Thursday, August 24, 2006

I'd rather die first

I don't know what to make of this:
Now if there is no resurrection, what will those do who are baptized for the dead? If the dead are not raised at all, why are people baptized for them?
1 Corinthians 15.28-29
This idea of being baptized for the dead is mentioned nowhere else in the New Testament. The idea means something; it doesn't mean nothing. But what that something is... well, I sure don't know.

But some groups claim to know. One such group, a respectable cult, says that if someone -- an ancestor, say -- dies without joining their religion, then you can be baptized for the ancestor later, after they're dead, and it will be as if that ancestor did join their religion.

One day, people from this cult came to my friend's door. He asked them about this idea of joining their religion after he was dead. Yes, these "evangelists" said, his descendants could later be baptized for him, and it would be as if he had joined up with them now. He then told them that he'd prefer to join their religion after he was dead, or, more colorfully, "I'd rather die first."
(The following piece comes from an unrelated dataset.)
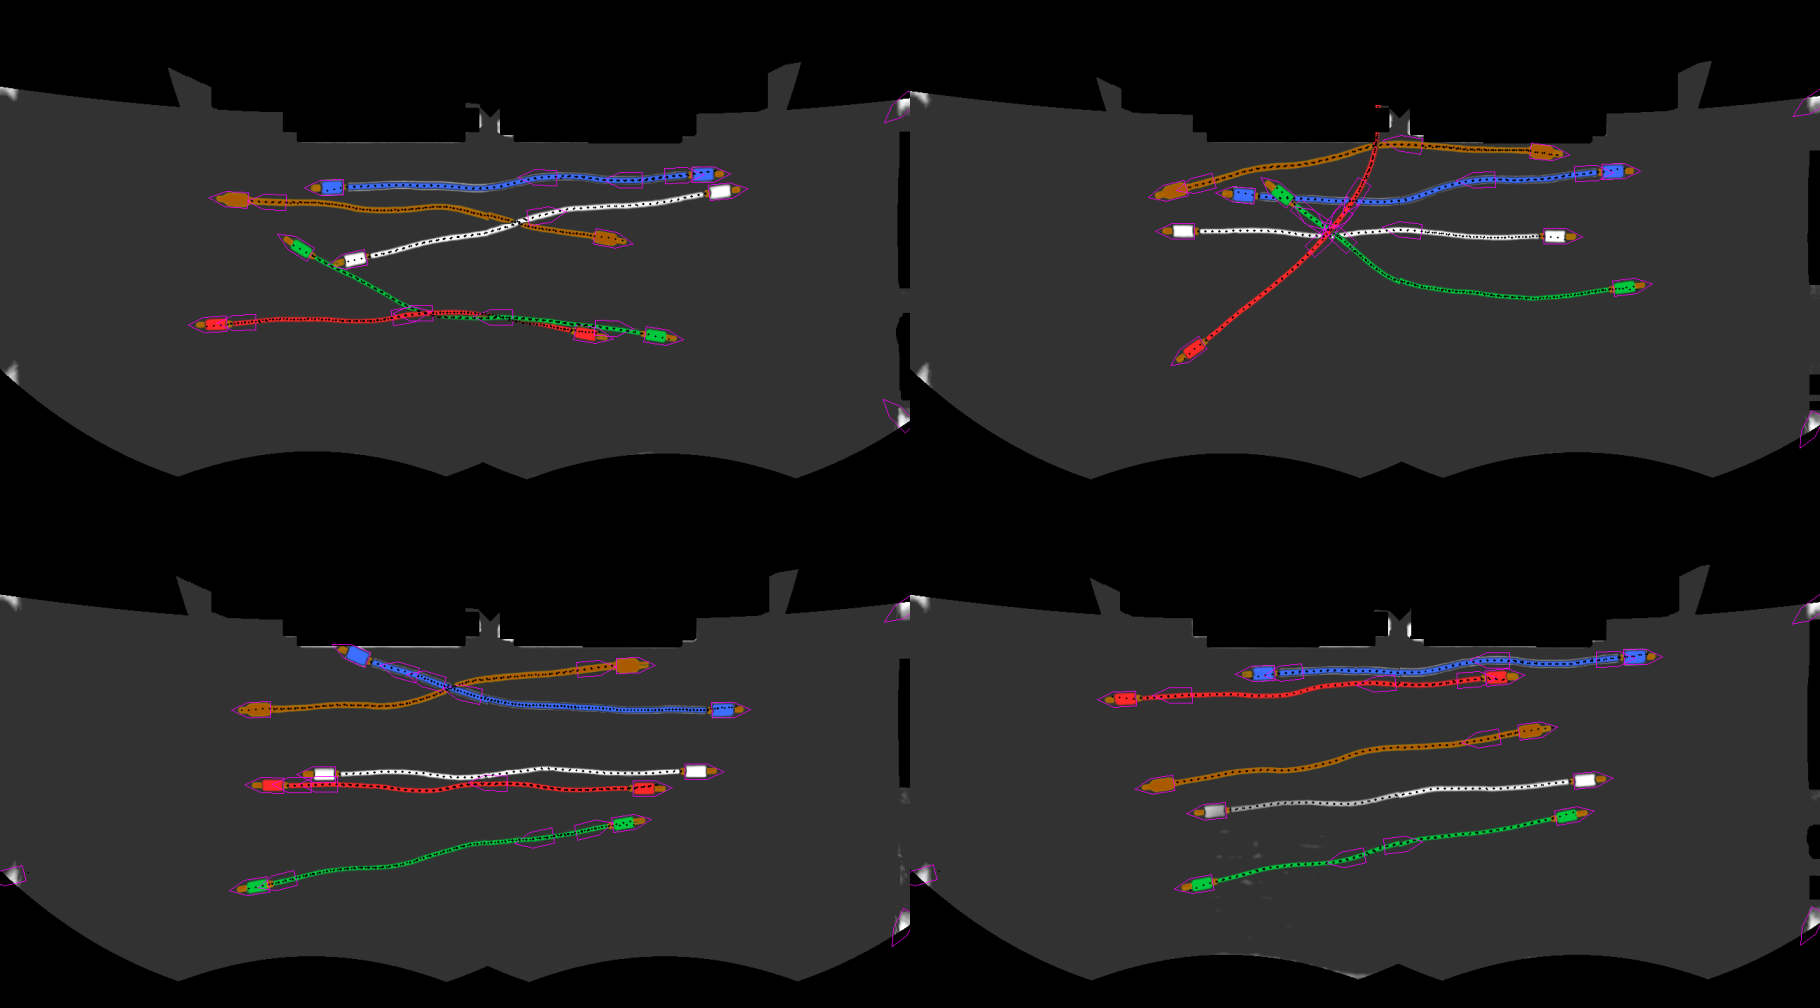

But, kidding aside, I wonder if we christians, like some of these cults, put too much emphasis on what happens after we die. Jesus didn't talk all that much about that; most of what he said had to do with how to live here and now. I took another look at Donald Miller's Searching for God Knows What last night, and read the part where he summarizes the gospel. He points out that becoming a Christian is more like getting married than it is like baking cookies. (Take a look at a typical gospel tract from the late 20th century -- it has 4 or 5 theological points, and a 2- or 3-step action plan.)

Of course any old cult can take a cookie recipe and tweak it -- which is part of why cults have been so successful in the past 50 years. Think "spiritual counterfeits".

What's the alternative? I'm working on it.

Meanwhile, though, I need to follow Jesus while I'm still alive, here and now.